Researchers identify new soybean aphid biotype
University of Illinois researchers recently identified a new soybean aphid biotype that can multiply on aphid-resistant soybean varieties. Soybean aphids are the No. 1 insect threat to soybean production in the North Central region of the United States.
Last year, aphid infestation on soybean was high enough that many growers had to spray their fields to control aphids. Despite this, many aphids survived and took flight last fall causing a public nuisance. Migrating soybean aphids have delayed Major League baseball games, closed outdoor cafes and curtailed outdoor activities.
The soybean aphid is the only soybean insect pest known to have multiple biotypes, said Glen Hartman, U of I professor of crop sciences and USDA research plant pathologist. When farmers plant aphid-resistant soybean varieties, they provide protection against Biotype 1. However, recent research indicates that Biotype 2, which was first discovered in 2006, can overcome some aphid-resistant varieties.

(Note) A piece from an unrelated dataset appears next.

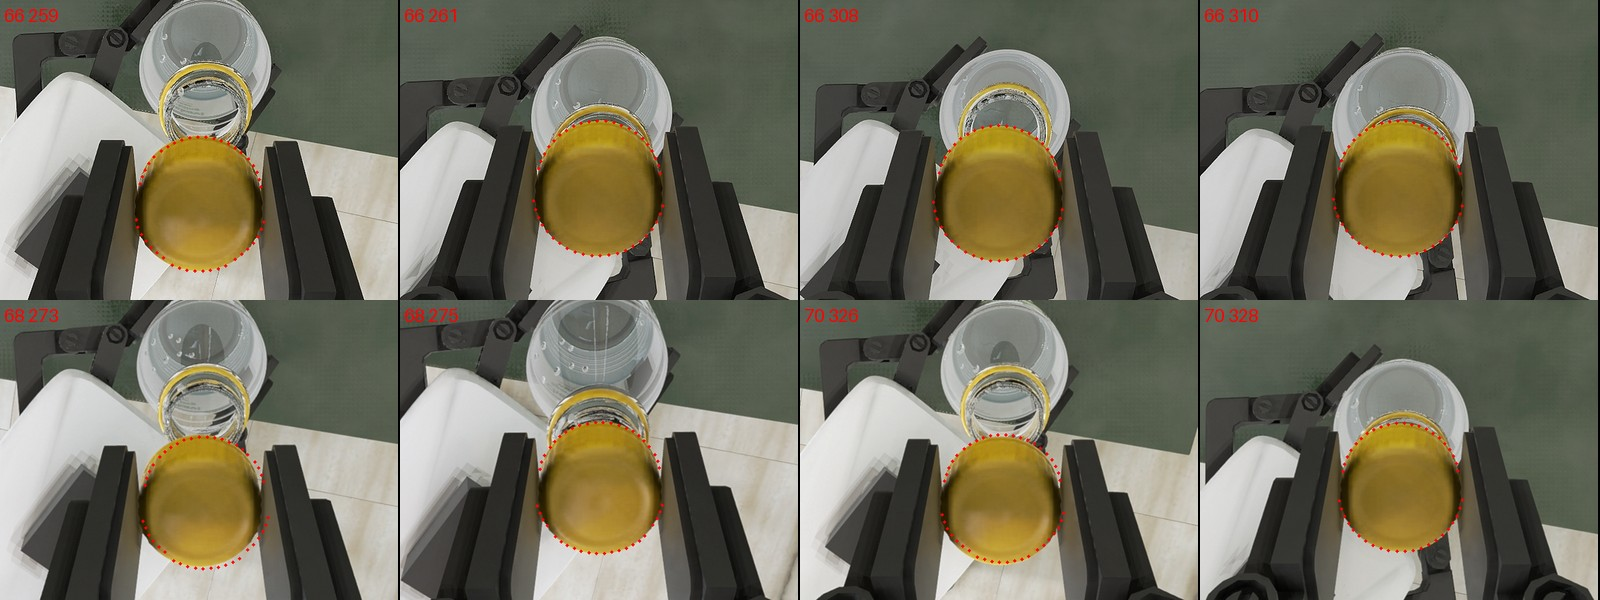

The most recently identified soybean aphid, Biotype 3, was discovered in Springfield Fen, Ind., on an overwintering host, glossy buckthorn. Biotype 3 has not been found outside of this location to date and is not distinguishable by its appearance.
Researchers identified Biotype 3 by testing this aphid on soybean plants with known resistance genes. They found it was capable of feeding and multiplying on varieties carrying the resistance genes Rag1 and Rag2.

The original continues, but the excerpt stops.